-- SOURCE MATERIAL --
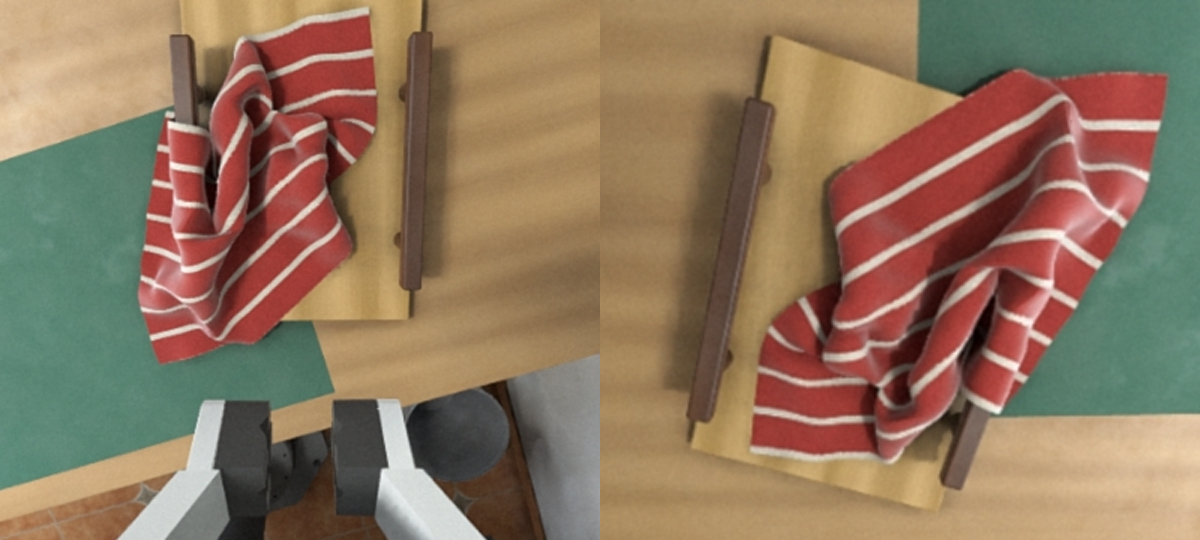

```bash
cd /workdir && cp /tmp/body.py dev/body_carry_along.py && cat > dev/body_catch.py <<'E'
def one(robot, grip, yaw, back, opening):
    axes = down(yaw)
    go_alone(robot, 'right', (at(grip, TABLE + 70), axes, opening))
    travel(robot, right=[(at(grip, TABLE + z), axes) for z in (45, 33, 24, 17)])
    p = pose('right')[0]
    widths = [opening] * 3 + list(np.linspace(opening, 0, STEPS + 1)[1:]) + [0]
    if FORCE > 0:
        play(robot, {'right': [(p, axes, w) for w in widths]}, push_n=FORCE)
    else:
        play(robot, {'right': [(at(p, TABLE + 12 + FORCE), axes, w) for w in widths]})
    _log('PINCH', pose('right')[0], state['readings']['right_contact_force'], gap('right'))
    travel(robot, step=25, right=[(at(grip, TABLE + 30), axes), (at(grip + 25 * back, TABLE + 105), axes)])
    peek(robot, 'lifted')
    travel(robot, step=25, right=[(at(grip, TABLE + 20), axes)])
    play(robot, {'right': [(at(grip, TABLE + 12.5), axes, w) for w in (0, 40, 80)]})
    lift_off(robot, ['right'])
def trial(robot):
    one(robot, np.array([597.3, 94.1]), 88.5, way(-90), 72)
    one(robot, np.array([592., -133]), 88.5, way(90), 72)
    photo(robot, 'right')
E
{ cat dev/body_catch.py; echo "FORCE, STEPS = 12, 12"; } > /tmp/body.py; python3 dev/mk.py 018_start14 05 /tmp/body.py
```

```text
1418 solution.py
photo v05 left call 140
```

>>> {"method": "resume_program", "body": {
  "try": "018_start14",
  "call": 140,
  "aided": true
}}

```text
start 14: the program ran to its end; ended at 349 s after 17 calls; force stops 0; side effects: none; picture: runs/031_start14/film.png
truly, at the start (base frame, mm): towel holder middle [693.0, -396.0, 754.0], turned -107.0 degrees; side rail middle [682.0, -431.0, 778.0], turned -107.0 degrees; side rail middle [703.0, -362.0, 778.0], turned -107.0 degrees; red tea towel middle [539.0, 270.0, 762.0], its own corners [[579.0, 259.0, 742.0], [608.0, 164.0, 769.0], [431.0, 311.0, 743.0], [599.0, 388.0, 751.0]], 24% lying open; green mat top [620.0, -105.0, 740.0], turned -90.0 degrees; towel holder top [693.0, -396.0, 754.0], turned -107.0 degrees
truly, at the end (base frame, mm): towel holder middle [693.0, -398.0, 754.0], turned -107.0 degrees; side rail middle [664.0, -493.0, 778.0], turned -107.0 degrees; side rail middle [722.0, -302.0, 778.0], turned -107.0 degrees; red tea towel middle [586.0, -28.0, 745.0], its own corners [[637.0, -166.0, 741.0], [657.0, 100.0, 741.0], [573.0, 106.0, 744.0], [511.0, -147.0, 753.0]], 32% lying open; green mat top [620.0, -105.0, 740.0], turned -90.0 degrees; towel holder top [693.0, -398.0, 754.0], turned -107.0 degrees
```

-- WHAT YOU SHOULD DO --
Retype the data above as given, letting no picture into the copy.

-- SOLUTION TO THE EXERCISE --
```bash
cd /workdir && cp /tmp/body.py dev/body_carry_along.py && cat > dev/body_catch.py <<'E'
def one(robot, grip, yaw, back, opening):
    axes = down(yaw)
    go_alone(robot, 'right', (at(grip, TABLE + 70), axes, opening))
    travel(robot, right=[(at(grip, TABLE + z), axes) for z in (45, 33, 24, 17)])
    p = pose('right')[0]
    widths = [opening] * 3 + list(np.linspace(opening, 0, STEPS + 1)[1:]) + [0]
    if FORCE > 0:
        play(robot, {'right': [(p, axes, w) for w in widths]}, push_n=FORCE)
    else:
        play(robot, {'right': [(at(p, TABLE + 12 + FORCE), axes, w) for w in widths]})
    _log('PINCH', pose('right')[0], state['readings']['right_contact_force'], gap('right'))
    travel(robot, step=25, right=[(at(grip, TABLE + 30), axes), (at(grip + 25 * back, TABLE + 105), axes)])
    peek(robot, 'lifted')
    travel(robot, step=25, right=[(at(grip, TABLE + 20), axes)])
    play(robot, {'right': [(at(grip, TABLE + 12.5), axes, w) for w in (0, 40, 80)]})
    lift_off(robot, ['right'])
def trial(robot):
    one(robot, np.array([597.3, 94.1]), 88.5, way(-90), 72)
    one(robot, np.array([592., -133]), 88.5, way(90), 72)
    photo(robot, 'right')
E
{ cat dev/body_catch.py; echo "FORCE, STEPS = 12, 12"; } > /tmp/body.py; python3 dev/mk.py 018_start14 05 /tmp/body.py
```

```text
1418 solution.py
photo v05 left call 140
```

>>> {"method": "resume_program", "body": {
  "try": "018_start14",
  "call": 140,
  "aided": true
}}

```text
start 14: the program ran to its end; ended at 349 s after 17 calls; force stops 0; side effects: none; picture: runs/031_start14/film.png
truly, at the start (base frame, mm): towel holder middle [693.0, -396.0, 754.0], turned -107.0 degrees; side rail middle [682.0, -431.0, 778.0], turned -107.0 degrees; side rail middle [703.0, -362.0, 778.0], turned -107.0 degrees; red tea towel middle [539.0, 270.0, 762.0], its own corners [[579.0, 259.0, 742.0], [608.0, 164.0, 769.0], [431.0, 311.0, 743.0], [599.0, 388.0, 751.0]], 24% lying open; green mat top [620.0, -105.0, 740.0], turned -90.0 degrees; towel holder top [693.0, -396.0, 754.0], turned -107.0 degrees
truly, at the end (base frame, mm): towel holder middle [693.0, -398.0, 754.0], turned -107.0 degrees; side rail middle [664.0, -493.0, 778.0], turned -107.0 degrees; side rail middle [722.0, -302.0, 778.0], turned -107.0 degrees; red tea towel middle [586.0, -28.0, 745.0], its own corners [[637.0, -166.0, 741.0], [657.0, 100.0, 741.0], [573.0, 106.0, 744.0], [511.0, -147.0, 753.0]], 32% lying open; green mat top [620.0, -105.0, 740.0], turned -90.0 degrees; towel holder top [693.0, -398.0, 754.0], turned -107.0 degrees
```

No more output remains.